Хотя в странах Персидского залива среднее отношение числа учеников к числу учителей составляет 12 к i – один из наиболее низких показателей в мире, это не дало реального положительного эффекта. К несчастью, международная практика показывает, что низкий уровень данного показателя слабо коррелирует с хорошими результатами учеников и он значительно менее важен по сравнению с качеством учителей. Однако министерства образования в большинстве арабских стран не измеряют результаты работы учителей. Входящие показатели легче измерять посредством методологии стандартизации.

Зацикленность на числе учителей имеет особенно негативные последствия для мальчиков в арабском мире. Многие государственные школы сегрегированны по половому признаку: мальчики обучаются мужчинами, а девочки – женщинами. Поскольку должности учителя традиционно были менее привлекательными для мужчин, то имеет место серьезная нехватка учителей для мальчиков. В результате это приводит к меньшему числу талантливых учителей, и школы вынуждены принимать на работу учителей с низким качеством работы. Действительно, разница между результатами, которые показывают в ходе заполнения тестов мальчики и девочки, в арабских странах самая большая в мире. И наконец, возможно, даже более серьезным фактором, ограничивающим построение предпринимательской культуры с высокими темпами роста, – это роль женщин. Дэвид Ландес, автор конструктивной книги «Богатство и бедность наций», считает, что самым лучшим барометром потенциала роста экономики являются права и статус женщин. «Отталкивать женщин как работников означает лишить страну трудовых ресурсов и талантов и подорвать стремление к достижению со стороны мальчиков и мужчин», – пишет он. Ландес считает, что ничто не действует столь расслабляющее на процесс развития драйва и амбиций, как чувство, что вам предоставлены определенные права. Каждое общество имеет элиту, и определенное число ее представителей получают статус элиты по рождению. Однако не может быть более широкого распространения такого наследуемого права, как насаждение в умах половины населения, что они имеют более высокий статус, что, как считает автор, снижает у людей «необходимость учиться и действовать». Такого рода деформация делает экономику внутренне неконкурентоспособной, и это является результатом подчиненного экономического статуса женщин в арабском мире[210].

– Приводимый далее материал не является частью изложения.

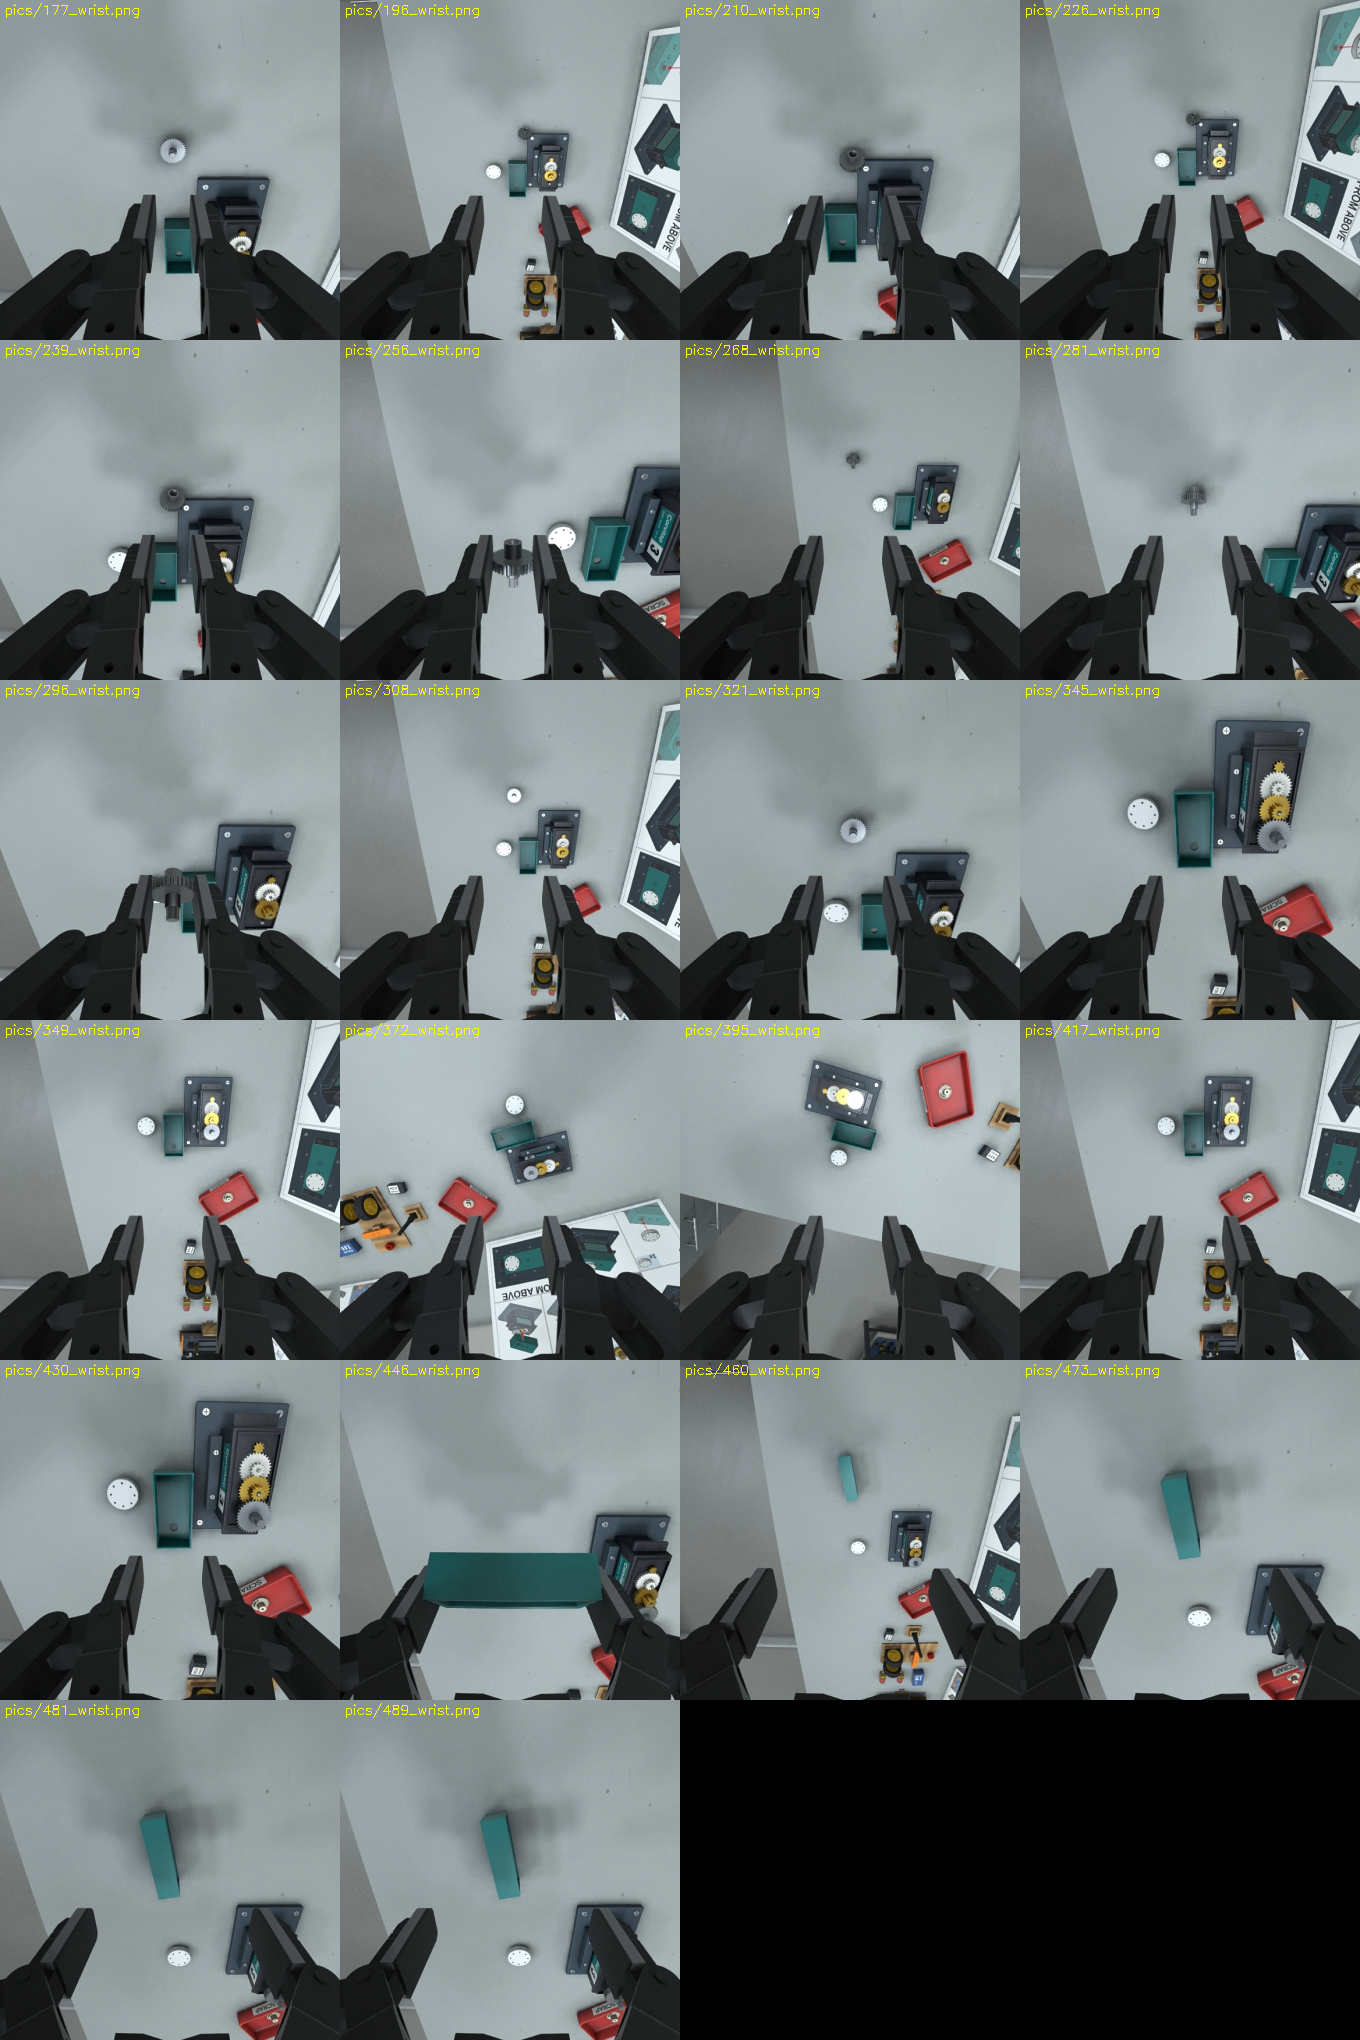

Экономика Израиля и многие другие экономики в арабском мире – это живые лаборатории для проверки экономической теории кластеров и, если рассматривать данный вопрос шире, того, что требуется от нации для генерирования или, наоборот, сдерживания инноваций. Контраст между двумя моделями показывает, что упрощенный взгляд на кластеры, при котором предполагается, что группа организаций может быть механически собрана в единое целое и превратится в Силиконовую долину, – это неправильный подход. Более того, можно сказать, что расчет на страну – это «мотив» (согласно Тухман), который обеспечивает важный «клей», поощряющий предпринимателей развивать бизнес и брать на себя риски.

Глава 14. Угроза экономическому чуду

Мы используем все меньше и меньше цилиндров, чтобы эта машина двигалась вперед.

Дан Бен-Давид

Израильская экономика все еще находится в детском возрасте.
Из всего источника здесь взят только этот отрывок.